Hand-Code Your First Website: HTML + CSS Basics
Rich From TapTapKaboom · Multi-hyphenate Artist
A genuinely hands-on beginner HTML/CSS course built around a fun one-page project, though its git-based publishing workflow adds more setup overhead than most beginners need.
This course teaches HTML and CSS from zero by having the student build a single-page fan site for a favorite cartoon character, and that project focus is its biggest strength. Rather than lecturing through a list of tags in the abstract, the instructor frames HTML as "boxes inside boxes," a simple mental model that a true beginner can actually hold onto: every element is a box, boxes contain other boxes or text or nothing, and the browser decides how each box looks based on its tag name. That framing carries through the whole course and makes later concepts, like why an image element has no closing tag or why margin and padding behave the way they do, easier to absorb.
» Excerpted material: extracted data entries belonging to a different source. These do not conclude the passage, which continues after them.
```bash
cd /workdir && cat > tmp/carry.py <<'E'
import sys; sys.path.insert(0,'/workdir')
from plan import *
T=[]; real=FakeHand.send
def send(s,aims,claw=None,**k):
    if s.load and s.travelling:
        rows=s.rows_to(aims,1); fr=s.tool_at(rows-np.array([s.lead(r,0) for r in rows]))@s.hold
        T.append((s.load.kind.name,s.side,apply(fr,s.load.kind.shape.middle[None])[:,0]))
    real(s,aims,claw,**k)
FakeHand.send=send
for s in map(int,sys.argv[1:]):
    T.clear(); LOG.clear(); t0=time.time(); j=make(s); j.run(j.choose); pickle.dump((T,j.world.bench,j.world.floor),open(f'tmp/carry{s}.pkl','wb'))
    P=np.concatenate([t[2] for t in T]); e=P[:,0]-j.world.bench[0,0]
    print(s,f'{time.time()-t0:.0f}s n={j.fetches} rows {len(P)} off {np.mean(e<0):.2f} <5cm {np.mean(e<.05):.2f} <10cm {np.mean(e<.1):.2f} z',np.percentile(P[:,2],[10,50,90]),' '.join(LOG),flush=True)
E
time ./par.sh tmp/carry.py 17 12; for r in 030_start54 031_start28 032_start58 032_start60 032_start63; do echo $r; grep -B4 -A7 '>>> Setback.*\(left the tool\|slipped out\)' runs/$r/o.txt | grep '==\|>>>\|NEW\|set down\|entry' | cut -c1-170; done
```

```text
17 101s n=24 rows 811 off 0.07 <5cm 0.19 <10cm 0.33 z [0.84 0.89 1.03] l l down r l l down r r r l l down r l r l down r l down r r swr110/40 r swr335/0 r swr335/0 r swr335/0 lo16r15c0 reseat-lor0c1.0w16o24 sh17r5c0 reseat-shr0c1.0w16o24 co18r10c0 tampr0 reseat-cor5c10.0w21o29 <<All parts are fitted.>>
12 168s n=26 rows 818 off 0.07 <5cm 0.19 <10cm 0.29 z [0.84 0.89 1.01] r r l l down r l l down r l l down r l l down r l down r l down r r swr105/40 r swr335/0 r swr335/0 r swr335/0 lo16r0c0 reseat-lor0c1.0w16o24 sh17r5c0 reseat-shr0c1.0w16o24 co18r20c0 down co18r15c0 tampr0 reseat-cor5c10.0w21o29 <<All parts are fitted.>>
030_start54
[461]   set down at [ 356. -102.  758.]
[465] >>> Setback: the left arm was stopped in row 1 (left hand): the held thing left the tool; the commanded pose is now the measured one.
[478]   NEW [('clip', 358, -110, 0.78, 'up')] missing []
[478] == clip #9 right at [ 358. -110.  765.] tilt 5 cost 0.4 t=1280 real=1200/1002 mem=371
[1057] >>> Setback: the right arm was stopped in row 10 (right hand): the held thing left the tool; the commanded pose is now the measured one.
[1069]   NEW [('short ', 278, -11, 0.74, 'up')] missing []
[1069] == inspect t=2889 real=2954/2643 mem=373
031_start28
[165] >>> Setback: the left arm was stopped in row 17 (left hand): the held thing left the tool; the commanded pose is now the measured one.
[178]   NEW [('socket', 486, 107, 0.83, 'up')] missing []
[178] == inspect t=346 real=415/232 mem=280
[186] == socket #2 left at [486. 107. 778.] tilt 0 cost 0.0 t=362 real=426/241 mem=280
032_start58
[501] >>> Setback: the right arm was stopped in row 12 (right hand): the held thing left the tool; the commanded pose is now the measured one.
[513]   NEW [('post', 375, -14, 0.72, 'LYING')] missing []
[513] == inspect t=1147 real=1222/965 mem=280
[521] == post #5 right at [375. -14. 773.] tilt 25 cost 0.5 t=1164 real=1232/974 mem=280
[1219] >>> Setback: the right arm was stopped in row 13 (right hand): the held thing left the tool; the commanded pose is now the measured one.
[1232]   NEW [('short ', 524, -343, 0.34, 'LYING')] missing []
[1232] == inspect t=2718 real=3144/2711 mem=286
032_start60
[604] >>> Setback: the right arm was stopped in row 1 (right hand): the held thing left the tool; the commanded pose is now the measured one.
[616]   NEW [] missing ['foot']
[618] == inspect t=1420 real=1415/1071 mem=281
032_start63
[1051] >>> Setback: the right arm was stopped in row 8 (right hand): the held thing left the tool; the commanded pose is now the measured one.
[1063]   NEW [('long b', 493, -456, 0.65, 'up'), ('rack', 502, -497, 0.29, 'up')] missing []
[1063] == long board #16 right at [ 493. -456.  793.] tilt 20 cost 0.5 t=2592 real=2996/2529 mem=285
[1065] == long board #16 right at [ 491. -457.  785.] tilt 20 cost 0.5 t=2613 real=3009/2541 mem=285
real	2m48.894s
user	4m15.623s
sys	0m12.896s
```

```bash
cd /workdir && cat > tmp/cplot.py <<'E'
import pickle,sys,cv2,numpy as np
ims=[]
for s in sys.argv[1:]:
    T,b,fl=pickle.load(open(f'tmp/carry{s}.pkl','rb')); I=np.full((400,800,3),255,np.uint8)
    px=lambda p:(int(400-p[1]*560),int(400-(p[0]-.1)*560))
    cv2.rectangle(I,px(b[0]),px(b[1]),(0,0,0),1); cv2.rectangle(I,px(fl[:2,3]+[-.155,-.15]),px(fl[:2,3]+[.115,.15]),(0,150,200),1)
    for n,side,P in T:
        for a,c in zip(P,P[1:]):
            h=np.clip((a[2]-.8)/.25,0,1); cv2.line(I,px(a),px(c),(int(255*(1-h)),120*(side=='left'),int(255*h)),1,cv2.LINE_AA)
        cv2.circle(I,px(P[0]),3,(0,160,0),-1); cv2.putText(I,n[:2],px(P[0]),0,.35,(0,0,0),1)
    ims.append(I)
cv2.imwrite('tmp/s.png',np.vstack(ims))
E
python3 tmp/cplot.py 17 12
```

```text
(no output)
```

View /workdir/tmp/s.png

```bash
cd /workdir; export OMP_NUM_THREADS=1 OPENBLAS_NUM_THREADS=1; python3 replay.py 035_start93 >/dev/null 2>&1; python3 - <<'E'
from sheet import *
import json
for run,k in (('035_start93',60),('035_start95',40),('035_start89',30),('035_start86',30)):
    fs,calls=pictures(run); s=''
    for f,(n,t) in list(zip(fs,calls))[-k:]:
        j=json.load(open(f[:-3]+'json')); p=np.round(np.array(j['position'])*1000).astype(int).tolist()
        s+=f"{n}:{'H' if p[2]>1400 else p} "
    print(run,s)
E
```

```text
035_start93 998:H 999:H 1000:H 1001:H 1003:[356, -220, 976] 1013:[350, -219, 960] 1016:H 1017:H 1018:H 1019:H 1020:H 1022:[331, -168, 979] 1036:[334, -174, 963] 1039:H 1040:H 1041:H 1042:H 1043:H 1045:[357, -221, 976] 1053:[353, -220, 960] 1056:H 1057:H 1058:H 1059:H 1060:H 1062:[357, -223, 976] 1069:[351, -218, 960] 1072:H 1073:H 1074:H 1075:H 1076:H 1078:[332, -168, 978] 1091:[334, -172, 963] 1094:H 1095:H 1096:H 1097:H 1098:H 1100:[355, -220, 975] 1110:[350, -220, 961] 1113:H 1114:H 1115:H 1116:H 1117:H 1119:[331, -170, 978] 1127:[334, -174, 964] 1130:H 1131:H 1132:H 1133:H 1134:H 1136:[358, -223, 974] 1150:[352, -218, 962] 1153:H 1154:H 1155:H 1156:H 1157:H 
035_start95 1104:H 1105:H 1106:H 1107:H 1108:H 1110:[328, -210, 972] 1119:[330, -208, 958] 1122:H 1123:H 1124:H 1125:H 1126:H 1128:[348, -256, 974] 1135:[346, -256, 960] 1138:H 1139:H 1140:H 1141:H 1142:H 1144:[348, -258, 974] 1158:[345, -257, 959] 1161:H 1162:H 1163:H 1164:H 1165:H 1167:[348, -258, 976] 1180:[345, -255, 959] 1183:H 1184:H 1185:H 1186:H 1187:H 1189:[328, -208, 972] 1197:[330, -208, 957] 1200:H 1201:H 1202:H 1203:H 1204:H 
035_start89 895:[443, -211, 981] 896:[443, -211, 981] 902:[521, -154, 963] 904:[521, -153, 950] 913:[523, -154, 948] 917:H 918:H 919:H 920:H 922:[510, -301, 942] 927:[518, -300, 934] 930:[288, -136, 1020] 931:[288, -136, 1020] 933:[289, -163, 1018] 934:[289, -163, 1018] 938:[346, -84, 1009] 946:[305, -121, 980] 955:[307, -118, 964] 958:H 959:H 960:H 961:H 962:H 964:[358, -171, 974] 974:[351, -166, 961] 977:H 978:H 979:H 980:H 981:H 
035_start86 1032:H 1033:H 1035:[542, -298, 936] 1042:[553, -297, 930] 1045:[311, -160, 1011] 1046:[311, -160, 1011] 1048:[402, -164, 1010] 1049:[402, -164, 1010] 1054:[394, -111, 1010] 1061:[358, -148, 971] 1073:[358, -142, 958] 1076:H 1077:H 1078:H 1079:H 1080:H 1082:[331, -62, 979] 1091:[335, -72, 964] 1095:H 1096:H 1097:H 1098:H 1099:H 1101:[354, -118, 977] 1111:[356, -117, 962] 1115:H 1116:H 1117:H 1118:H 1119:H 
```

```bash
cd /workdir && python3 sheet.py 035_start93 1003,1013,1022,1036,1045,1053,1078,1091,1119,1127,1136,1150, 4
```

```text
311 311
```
The arc is logical: install a code editor and browser, learn what HTML is, write some, then do the same for CSS, then apply both to a planned project, then debug it, then optionally get it a real domain. Before any character-specific coding starts, the course inserts a planning lesson built around a hand-drawn "box wireframe," a rough diagram naming each section of the intended page as a box. It is a small addition, but it teaches a habit many beginner courses skip entirely: separating what the page's structure should be from the act of typing tags into an editor.
Tooling choices are a mixed bag
The course leans on Sublime Text and GitHub Desktop, and while both are reasonable choices, the setup adds friction for a true beginner. Creating a GitHub account, learning what a repository and a commit are, and publishing through GitHub Pages is real, transferable knowledge about how professional developers back up and ship code, and the course walks through it patiently with an actual signup and first push. But it is also a lot of extra machinery bolted onto what is meant to be a first taste of HTML and CSS, and a newcomer whose only goal is understanding tags and boxes may find the git workflow more overhead than payoff.
The CSS portion covers real, useful ground: element selectors, class selectors, descendant selectors like targeting a span only inside an h1, and the practice of moving styles out of an inline style block into a separate linked stylesheet so multiple pages can share one set of rules. The course also shows Google Fonts integration and basic box-model properties like max-width, margin auto centering, and padding shorthand. What it does not cover is any modern layout method. There is no mention of flexbox or grid, and the site's only layout technique is a fixed max-width with auto margins, which limits how far a student can go once they want to build anything with multiple columns or a responsive layout.
The debugging lesson is a genuine strength. Instead of treating bugs as a footnote, the instructor works through an actual broken selector, a misplaced period meant to target a class, and explains it as a normal, expected part of coding rather than a sign of failure. It also flags two real beginner traps: case-sensitive file paths on GitHub versus a case-insensitive local file system, and the classic missing dot before a class name.
The bonus lesson on absolute versus relative URLs, delivered through a home-address analogy, closes a gap that trips up a lot of new coders when links and images stop working after a file gets moved into a subfolder. Overall, this is a well-paced, project-driven intro to the basics that succeeds at demystifying code for someone who has never touched it, even if its choice of a full git-based publishing workflow and its lack of any modern CSS layout method mean a student will need a second course fairly soon to go further.
The standout
The box wireframe planning exercise, where the structure of the page is sketched as literal nested boxes before any code is written, gives beginners a concrete way to separate planning from coding instead of guessing at layout as they go.
What you will learn
- How HTML elements, tags, and attributes work using the 'boxes inside boxes' mental model
- Writing and linking an external CSS file with selectors, classes, and descendant combinators
- Using GitHub Desktop to commit code and publish a live site via GitHub Pages
- Reading and editing a page live with Chrome's DevTools element inspector
- Sketching a box wireframe to plan a page's structure before coding it
- Spotting and fixing common beginner bugs like case-sensitive file paths and missing selector periods
Best for: Complete beginners who want to understand what HTML and CSS actually are by building one small, fun project end to end rather than jumping straight into a framework.
Skip it if: Anyone who already knows basic tags and selectors, or who wants modern layout techniques like flexbox and grid and responsive design.